The Canadians can get production from every line. They needed it to take down the Ottawa Senators in the first round. The Habs four-line attack first went to work against goalie Andrew Hammond, chasing him after he allowed seven goals in two playoff games. They were solid down the middle, with productive centres like Torrey Mitchell, Tomas Plekanec and Brian Flynn each finishing with a goal and two helpers.
And they looked slick on the wing, too. Max Pacioretty had a couple of goals and so did Dale Weise, but nobody really took over the scoring for the Habs. They did what they had to do, but there were no breakout players. Pacioretty, who had 37 goals in the regular season, could emerge in the second round against the Lightning. He returned from injury in Game Two of the first round and will be looking for more.
Meanwhile, Lars Eller was effective on the dot with a 61.6 percent success rate on the faceoff. He had a goal and finished with two points, while centre David Desharnais had positive faceoff stats as well and took home two assists in the series against Ottawa. There is solid production and possession capabilities down through all four lines and that could give Tampa a lot to handle as the series rolls on.
Of course, Tampa is no slouch in terms of depth. Unfortunately, their best player was limited by the Detroit Red Wings. Steven Stamkos was held to just three assists in the series. It was rare and weird to see him without a goal, but he seemed to find balance and consistency in his defensive play. The Lightning will be looking for more against the Canadiens and he’ll still be a tough assignment.

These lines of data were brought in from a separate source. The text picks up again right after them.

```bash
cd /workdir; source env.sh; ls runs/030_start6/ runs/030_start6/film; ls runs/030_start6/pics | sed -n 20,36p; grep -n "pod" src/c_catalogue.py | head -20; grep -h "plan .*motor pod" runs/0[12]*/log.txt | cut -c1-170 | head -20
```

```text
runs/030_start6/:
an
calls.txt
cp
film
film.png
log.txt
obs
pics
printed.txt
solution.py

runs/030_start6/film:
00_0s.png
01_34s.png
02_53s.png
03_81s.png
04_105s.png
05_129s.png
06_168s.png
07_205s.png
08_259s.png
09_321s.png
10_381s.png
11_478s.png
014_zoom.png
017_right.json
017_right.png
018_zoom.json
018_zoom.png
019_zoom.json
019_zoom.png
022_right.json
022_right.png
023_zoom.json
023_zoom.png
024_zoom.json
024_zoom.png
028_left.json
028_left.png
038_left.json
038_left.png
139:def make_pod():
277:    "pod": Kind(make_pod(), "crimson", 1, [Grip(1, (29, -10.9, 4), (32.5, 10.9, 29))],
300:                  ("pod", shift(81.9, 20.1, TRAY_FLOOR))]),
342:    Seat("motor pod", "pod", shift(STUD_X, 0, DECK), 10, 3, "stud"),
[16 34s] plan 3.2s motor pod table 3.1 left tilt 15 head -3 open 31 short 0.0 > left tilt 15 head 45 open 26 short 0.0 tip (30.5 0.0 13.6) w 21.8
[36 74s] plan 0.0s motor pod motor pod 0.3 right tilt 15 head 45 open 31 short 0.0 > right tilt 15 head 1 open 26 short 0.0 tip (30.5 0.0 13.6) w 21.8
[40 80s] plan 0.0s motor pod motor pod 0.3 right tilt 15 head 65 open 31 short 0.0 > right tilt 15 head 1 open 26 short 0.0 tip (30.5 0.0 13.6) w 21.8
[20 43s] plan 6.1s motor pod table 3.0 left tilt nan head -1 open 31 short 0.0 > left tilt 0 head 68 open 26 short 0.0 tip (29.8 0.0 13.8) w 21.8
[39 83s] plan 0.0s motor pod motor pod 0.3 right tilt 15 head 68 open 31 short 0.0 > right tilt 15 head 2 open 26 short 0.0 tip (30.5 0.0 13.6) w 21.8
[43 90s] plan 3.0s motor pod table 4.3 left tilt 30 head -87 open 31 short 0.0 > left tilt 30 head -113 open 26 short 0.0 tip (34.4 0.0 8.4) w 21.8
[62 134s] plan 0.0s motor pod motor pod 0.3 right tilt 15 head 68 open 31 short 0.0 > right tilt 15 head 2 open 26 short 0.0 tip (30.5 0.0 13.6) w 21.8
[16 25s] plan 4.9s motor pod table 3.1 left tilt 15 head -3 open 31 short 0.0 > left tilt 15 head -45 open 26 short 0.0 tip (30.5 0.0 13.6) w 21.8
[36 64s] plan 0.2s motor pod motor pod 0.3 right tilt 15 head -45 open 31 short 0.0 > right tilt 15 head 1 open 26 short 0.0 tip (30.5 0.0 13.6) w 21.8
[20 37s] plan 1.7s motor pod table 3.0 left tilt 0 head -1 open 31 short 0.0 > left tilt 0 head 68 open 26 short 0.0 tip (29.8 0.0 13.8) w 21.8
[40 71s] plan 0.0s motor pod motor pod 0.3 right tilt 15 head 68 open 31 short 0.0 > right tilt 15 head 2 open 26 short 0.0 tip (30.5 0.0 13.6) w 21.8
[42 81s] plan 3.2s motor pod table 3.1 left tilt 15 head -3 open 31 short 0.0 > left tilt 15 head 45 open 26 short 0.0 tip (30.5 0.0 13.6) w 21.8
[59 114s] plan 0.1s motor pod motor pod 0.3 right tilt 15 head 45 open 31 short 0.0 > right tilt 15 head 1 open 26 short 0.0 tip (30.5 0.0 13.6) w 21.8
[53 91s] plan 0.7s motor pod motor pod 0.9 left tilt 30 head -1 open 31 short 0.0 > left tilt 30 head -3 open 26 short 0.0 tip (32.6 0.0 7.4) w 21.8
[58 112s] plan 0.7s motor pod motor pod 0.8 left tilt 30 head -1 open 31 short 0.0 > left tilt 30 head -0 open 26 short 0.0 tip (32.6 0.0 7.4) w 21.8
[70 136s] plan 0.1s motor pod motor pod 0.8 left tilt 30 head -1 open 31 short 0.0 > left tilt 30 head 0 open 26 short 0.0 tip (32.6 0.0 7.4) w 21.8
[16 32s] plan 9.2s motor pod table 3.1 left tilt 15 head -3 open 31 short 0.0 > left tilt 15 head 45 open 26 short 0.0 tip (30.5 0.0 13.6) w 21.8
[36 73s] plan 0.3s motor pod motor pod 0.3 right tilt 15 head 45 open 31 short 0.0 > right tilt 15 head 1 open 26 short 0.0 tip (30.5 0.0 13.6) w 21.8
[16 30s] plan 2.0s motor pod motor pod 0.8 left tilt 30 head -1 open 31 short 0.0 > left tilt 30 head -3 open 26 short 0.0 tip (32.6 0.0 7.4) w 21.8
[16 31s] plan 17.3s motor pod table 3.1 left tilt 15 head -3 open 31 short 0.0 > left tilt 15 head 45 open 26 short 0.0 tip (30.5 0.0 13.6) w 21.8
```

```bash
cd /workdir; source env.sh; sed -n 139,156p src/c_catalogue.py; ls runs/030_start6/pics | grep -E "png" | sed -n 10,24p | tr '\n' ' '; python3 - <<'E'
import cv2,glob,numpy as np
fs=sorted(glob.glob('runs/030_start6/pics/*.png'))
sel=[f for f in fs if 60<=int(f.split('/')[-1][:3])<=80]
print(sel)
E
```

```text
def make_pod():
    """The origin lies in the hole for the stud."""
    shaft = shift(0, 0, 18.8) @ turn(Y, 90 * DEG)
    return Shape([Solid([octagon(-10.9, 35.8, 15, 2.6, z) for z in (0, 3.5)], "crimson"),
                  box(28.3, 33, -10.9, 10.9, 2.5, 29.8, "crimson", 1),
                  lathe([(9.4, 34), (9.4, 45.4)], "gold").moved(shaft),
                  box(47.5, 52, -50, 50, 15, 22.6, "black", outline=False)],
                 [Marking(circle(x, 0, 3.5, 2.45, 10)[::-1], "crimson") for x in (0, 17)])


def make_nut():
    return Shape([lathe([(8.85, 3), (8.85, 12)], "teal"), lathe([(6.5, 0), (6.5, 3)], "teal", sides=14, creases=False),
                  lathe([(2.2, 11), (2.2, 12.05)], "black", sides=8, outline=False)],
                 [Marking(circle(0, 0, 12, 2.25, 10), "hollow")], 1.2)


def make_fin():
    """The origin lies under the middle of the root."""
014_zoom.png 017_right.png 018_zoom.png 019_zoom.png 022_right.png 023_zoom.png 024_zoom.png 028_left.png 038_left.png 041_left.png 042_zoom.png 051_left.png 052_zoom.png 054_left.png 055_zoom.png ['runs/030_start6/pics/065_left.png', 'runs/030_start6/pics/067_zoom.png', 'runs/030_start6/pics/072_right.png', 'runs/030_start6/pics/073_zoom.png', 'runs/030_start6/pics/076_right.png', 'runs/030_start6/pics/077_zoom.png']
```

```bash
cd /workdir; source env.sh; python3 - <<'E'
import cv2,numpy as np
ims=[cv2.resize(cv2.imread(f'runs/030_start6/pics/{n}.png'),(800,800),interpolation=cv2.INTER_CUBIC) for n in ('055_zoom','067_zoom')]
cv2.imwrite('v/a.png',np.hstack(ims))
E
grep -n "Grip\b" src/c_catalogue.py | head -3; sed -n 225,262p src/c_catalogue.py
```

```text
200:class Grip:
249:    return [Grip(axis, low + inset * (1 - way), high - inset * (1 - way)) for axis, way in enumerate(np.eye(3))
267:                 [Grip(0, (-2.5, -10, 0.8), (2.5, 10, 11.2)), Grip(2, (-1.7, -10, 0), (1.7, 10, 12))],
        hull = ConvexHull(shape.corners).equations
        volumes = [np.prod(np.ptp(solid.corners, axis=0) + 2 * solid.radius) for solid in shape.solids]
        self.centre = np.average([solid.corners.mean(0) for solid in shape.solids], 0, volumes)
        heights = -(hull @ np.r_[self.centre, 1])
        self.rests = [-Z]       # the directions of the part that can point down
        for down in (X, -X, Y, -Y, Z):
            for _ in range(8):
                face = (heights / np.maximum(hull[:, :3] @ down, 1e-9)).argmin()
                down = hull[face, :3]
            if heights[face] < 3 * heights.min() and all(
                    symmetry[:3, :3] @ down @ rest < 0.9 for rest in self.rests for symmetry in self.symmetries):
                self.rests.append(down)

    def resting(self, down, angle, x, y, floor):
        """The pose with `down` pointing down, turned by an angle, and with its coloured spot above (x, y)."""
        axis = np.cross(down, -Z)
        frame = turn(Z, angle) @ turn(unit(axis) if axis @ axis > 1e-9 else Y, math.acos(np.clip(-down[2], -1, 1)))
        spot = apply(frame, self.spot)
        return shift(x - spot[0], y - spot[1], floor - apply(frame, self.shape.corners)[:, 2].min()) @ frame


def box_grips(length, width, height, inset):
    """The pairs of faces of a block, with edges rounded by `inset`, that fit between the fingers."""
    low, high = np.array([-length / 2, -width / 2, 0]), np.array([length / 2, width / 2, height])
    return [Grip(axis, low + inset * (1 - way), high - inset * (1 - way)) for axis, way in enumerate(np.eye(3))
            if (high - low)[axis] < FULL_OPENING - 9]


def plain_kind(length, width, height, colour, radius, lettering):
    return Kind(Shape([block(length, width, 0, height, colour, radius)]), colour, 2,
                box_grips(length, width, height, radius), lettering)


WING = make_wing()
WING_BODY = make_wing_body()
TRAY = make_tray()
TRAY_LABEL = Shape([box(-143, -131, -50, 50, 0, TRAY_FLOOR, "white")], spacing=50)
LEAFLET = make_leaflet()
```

The line of Tyler Johnson, Nikita Kucherov and Ondrej Palat had success offensively, though, and that pushed Tampa over the line. Johnson had six goals, tying St. Louis’ Vladimir Tarasenko for the most markers in the first round. He scored twice in Game Two, twice in Game Four and twice in Game Six. Montreal might want to watch out for a trend.
Tampa has been trying work balance into their attack, like the Habs, and it shows when you look at ice time. Eight forwards put up at least 15 minutes but nobody eclipsed 19:51 a game. The forward with the most ice time was 25-year-old Alex Killorn, who came up with four points in seven games and had 23 shots on goal.
Defensively, this comes down to the pairing of P.K. Subban and Andrei Markov for the Canadiens. Subban logged 25:08 per game on average. He had four points. He drew the ire of the opposition and the opposition crowd. Markov, meanwhile, had an average of 25:03 minutes a game and blocked shots like a madman. He had 15 of the in the first round.
Jeff Petry and Alexei Emelin were the second pair and they were also effective. Petry was a hit machine, posting 16 against the Sens. And he blocked 11 shots, averaging 22:08 a game. Emelin had 19 hits and averaged nearly 21 minutes a game, proving a valuable partner for the newly-acquired Petry.
Tampa can activate their defence. They did so to great effect against the Red Wings, with their blueliners accounting for five goals. Braydon Coburn had the series-winner in Game Seven, while the top pair of Victor Hedman and Anton Stralman will be tough to beat. Each of them had more than 30 points in the regular season and they’re tough to knock off the puck.
The Habs would also do well to pay attention to Jason Garrison, who brings that big cannon from the blueline. The 30-year-old had a goal in the first round and popped off three shots on net. He’s capable of creating chances off rebounds, which is a big factor for the power play.
Tampa’s Ben Bishop could very well by a difference maker in this series. He wasn’t around for last year’s debacle against the Habs. He didn’t look tremendous against Detroit, but he did hold the fort for the last two games and had a shutout for Game Seven. The Lightning will be looking for that sort of tenacity as they face Montreal. He finished the round with a 1.87 goals against average and a .922 save percentage.
Carey Price proved his Vezina qualities in the first round against Ottawa and he’ll be in for a lot more against the Lightning. He is one of the best goalies in the game. He posted a 1.94 goals against average to go with a .939 save percentage in the first round. He made 43 saves in Game Six, becoming the first goalie to shut out Ottawa this year. Price will, without question, be ready.
If the series comes down to goaltending, the edge goes to Montreal. But if Tampa can mobilize the defence like they did with the Wings, they stand a chance of scoring some ugly goals. The Lightning will also need more out of Stamkos, so if he can find the scoreboard and generate some momentum he could put the Habs on their heels. Those are a lot of “ifs,” but things could swing either way in this series and both teams know it.